Well, you know what I think of all this (it mega sucks), so I wont repeat myself here, but I just want to say that your post is exquisite as always.

And I do support the idea of carrying a barf bag, otherwise people will conclude that you're one of those perpetually hungover types and I can just see you saying in perfect Danish -- no no, sorry, I have cancer -- and that may get tiring after a while.

Tell Greg that I think (we all think) that it sucks for him too.

Joe Beck said...

Regan, I am so sorry to hear this news. As far as information sources, there are outs of poor ones out there.
Anything from medscape will contain the best information from the experts. If you can manage to get through the jargon, you will be better informed that anyone short of an oncologist (I am only half kidding). Here are two to get you started, but there may be more there.

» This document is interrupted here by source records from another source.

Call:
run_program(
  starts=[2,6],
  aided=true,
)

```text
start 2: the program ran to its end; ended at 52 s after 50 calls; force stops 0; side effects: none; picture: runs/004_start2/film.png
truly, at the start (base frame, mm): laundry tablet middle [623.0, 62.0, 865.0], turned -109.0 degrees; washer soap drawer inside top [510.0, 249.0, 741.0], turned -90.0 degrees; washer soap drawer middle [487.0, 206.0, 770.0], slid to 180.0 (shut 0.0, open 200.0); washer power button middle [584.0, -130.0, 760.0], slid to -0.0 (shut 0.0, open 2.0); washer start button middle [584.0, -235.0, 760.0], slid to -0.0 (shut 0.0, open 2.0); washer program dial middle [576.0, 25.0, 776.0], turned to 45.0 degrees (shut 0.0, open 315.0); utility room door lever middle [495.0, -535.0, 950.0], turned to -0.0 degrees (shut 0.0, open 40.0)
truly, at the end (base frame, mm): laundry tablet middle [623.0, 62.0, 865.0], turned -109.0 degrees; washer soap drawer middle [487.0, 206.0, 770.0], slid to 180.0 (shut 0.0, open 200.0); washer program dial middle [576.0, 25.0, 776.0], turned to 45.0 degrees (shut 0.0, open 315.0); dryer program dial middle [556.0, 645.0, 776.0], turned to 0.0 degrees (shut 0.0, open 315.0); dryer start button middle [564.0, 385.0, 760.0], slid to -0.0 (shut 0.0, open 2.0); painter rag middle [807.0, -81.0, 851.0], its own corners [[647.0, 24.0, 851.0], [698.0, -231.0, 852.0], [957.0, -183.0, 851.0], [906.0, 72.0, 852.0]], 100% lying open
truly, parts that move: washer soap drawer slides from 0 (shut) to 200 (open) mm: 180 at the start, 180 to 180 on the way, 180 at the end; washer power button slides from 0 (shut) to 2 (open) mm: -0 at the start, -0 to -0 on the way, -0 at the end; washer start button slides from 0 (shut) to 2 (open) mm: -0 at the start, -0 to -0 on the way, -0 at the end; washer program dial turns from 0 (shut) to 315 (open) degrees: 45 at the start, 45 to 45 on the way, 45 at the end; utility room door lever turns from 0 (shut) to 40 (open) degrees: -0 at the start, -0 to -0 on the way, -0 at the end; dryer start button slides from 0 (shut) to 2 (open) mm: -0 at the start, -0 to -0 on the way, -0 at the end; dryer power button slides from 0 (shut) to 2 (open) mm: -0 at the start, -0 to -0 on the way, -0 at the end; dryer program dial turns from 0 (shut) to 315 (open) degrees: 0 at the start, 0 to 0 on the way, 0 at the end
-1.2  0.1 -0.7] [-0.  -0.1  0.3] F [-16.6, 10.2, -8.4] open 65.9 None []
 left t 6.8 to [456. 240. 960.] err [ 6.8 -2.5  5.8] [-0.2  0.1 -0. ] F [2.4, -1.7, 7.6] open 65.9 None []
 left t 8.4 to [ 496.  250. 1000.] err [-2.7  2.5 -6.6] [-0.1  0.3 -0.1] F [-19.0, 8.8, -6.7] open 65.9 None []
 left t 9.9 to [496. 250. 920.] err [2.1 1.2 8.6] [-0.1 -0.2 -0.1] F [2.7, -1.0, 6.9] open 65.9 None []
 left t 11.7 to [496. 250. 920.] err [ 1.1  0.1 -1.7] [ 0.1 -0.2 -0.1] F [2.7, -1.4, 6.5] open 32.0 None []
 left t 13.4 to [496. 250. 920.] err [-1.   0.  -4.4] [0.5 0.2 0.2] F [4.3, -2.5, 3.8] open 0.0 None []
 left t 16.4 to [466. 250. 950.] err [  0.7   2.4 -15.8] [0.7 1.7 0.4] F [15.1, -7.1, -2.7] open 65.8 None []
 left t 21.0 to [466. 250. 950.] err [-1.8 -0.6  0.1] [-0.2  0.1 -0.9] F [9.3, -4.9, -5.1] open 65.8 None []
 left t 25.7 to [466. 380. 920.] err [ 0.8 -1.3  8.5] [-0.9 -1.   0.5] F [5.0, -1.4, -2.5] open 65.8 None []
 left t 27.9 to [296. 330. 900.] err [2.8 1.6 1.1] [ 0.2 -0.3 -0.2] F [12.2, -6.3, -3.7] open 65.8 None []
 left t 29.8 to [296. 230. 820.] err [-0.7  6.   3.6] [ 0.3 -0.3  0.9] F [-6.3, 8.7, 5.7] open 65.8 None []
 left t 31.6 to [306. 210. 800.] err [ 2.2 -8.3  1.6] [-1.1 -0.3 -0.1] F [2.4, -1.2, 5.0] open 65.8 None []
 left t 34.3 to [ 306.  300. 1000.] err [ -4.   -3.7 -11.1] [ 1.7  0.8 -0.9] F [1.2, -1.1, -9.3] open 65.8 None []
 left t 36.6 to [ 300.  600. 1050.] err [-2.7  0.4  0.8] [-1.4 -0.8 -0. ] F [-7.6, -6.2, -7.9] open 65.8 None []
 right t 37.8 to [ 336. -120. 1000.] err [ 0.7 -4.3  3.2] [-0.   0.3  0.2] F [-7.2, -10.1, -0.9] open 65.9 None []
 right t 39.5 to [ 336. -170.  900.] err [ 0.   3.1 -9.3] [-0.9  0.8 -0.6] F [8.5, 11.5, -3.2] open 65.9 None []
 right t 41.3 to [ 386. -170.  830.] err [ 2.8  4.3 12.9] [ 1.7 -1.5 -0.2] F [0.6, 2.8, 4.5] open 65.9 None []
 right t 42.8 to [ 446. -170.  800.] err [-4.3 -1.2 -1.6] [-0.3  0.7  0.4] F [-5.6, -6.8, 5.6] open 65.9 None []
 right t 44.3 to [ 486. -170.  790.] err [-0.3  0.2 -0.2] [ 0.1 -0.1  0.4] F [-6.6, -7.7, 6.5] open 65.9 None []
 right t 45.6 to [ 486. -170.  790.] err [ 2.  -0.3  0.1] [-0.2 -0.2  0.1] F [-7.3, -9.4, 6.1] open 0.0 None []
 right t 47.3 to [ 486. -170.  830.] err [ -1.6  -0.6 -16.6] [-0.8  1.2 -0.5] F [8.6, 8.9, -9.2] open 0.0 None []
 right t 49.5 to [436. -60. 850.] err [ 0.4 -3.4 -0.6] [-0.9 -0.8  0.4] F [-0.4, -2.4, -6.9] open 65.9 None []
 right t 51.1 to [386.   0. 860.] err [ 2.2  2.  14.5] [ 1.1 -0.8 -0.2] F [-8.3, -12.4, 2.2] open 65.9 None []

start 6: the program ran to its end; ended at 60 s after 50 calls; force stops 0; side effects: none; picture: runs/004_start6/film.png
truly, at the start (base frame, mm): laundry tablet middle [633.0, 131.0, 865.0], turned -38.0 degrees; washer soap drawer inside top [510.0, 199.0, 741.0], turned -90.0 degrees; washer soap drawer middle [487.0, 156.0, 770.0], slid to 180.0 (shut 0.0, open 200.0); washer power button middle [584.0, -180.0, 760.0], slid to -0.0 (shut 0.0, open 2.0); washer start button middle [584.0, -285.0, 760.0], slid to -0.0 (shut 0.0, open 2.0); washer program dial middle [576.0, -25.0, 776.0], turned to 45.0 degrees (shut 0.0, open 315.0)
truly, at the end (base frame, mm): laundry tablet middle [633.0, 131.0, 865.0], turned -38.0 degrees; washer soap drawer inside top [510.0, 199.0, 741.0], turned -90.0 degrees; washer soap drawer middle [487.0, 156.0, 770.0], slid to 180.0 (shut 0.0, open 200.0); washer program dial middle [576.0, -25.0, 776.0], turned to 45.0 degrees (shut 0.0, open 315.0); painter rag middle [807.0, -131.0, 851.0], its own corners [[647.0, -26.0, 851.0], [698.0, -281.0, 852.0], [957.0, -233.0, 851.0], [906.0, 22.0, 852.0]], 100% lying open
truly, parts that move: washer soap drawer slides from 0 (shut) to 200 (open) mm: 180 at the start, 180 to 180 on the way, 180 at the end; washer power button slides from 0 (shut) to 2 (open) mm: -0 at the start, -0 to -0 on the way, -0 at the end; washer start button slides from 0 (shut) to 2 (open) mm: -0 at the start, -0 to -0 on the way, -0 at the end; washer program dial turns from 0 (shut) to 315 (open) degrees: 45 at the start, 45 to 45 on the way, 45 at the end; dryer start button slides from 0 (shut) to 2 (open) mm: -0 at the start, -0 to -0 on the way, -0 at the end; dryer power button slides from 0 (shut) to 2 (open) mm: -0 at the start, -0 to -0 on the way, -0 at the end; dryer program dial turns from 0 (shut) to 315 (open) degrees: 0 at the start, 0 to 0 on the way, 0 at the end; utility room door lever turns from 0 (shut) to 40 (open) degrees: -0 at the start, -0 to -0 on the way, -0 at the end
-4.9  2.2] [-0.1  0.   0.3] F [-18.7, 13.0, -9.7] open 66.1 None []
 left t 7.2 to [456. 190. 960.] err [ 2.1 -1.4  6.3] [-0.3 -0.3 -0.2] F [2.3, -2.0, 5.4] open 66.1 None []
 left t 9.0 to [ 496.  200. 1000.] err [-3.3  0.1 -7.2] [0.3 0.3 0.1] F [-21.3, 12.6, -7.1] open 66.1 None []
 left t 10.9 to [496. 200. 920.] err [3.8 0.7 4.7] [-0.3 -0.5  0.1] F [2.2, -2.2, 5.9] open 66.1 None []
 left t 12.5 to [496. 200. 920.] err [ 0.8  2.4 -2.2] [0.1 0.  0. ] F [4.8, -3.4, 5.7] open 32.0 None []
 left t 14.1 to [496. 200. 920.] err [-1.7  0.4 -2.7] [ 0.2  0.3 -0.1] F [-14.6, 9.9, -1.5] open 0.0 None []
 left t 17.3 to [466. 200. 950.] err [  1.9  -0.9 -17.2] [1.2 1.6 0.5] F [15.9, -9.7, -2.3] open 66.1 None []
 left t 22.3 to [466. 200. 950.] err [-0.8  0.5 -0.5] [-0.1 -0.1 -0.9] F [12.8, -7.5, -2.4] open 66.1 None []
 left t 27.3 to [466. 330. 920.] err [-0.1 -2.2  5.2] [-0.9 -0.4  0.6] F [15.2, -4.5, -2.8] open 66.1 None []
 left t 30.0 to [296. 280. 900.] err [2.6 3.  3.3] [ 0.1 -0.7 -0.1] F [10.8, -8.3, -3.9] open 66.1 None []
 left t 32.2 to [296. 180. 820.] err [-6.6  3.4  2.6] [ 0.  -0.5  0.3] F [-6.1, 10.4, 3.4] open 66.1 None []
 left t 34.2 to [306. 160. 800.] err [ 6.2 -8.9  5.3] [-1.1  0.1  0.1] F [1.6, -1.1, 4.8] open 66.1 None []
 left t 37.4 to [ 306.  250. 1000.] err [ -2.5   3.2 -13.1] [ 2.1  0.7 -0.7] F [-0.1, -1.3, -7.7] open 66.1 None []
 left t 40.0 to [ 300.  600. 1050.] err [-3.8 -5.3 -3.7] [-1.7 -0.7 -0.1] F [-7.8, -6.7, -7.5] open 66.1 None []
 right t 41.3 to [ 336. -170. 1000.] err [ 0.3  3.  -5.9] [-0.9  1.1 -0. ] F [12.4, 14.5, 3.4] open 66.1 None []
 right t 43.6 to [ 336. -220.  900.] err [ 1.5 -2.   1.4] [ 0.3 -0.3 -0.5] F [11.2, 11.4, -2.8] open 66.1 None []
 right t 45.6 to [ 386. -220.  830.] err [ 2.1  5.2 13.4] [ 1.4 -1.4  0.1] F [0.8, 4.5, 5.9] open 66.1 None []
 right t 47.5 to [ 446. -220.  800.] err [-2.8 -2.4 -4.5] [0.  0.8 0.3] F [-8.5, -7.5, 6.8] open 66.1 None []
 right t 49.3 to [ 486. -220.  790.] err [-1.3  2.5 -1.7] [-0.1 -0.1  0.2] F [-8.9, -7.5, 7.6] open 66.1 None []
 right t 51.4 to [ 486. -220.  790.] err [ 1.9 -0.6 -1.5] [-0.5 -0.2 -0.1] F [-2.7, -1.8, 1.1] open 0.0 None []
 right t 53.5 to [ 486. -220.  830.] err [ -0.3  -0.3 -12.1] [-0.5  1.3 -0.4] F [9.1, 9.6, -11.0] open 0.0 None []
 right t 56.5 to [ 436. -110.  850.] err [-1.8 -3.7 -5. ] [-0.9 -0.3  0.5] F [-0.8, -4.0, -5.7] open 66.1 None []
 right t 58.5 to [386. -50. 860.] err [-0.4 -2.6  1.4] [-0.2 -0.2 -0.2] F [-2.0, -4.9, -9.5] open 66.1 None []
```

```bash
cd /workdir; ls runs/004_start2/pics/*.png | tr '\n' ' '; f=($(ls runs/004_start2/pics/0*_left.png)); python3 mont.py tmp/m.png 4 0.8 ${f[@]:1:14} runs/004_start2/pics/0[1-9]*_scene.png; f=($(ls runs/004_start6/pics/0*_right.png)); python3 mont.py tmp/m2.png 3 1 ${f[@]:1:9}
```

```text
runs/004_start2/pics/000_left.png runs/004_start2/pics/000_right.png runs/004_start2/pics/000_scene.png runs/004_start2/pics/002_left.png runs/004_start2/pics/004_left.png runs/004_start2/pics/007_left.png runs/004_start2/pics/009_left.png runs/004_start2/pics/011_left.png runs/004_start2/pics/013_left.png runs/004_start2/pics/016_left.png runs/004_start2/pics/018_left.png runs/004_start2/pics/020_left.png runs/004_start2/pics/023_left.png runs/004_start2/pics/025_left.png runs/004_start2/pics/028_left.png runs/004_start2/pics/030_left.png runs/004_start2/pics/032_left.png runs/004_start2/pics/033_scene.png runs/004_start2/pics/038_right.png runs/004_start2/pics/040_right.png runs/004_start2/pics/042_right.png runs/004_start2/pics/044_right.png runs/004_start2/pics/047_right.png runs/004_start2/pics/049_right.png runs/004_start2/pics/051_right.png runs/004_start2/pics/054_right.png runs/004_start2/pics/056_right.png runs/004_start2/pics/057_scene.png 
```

As far as food choices, IMHO you would be better served paying extremely close attention to your chemos. It might be helpful to learn everything you can about how your particular chemo works and what are the appropriate dosages for your situation (once you fuly understand it). Do not assume your oncologist has read the latest research papers. If you find a recent paper (in a real journal) showing that a different chemo has been giving better results, or maybe combination approach has recently been showing promise. If the paper is especially releveant to your exact type of breast cancer, then bring it in to show your oncologist to get his opinion. Dont be afraid to ask him questions on how he is determining the dosage or the drug, and then double check to see if this is current best practices. No one has the time to investigate your specific condition like you do. Obviously you should not be antagonistic or pushy, but a few intelligent questions will not be unwelcome, but might even be refreshing.

Joe Beck said...

As far as vitamins, I have not investigated this in depth, but I have heard of reports that large amunts if vitamins are more likely to help the cancer rather than help your immune system.
Rapidly growing cells (such as cancer) are more in need of nutrition than the more slowly growing cells in your body. Also extra amounts of antioxidants, such as vitamin C, can actually help protect the cancer from your immune system which uses oxidative damage to attack the cancer (antioxidants reduce oxidative damage you see).
This is all the more reason to focus on the medications rather than nutritional approaches.
Feel free to show me any papers or other sources if you want my opinion on them. I am not an oncologist or even a medical doctor, but I do have extensive experience in cell biology, receptor biology and pharmacology.

Anonymous said...

Maybe it's just an "It can't happen to me." kind of thing, but I just feel like it's going to work out.
I know that's not the useful sort of info you are looking for, but I hope it helps.


Barbara said...

What a brave and beautiful post! I found my way to your blog some time ago through my friend Nina's blog, and I love reading (and seeing) your adventures in Denmark and your delightful boys. Please know that your loyal readers out here in cyberspace are thinking of you and your family and wishing you all the best.

Susie said...

I was so sorry to read about your cancer diagnosis. I pray the next few days bring answers and some reassurance that you will be beat this. You've been through two natural births, heck, you can do anything :)
Thank you for your vulnerability in your posts. I have only one woman I know through another friend that has fought cancer. She was diagnosed as stage four, but made it and is strong today and doing well (with three little ones). We're praying for you and Greg and hope that your weekend flies by and you're able to get answers soon. Hugs from Wisconsin!

greg|regan said...

Erik, Nina, Joe, Lucas, Barbara, and Susie,

Thank you for your words! Sorry it's taken me so long to say thank you!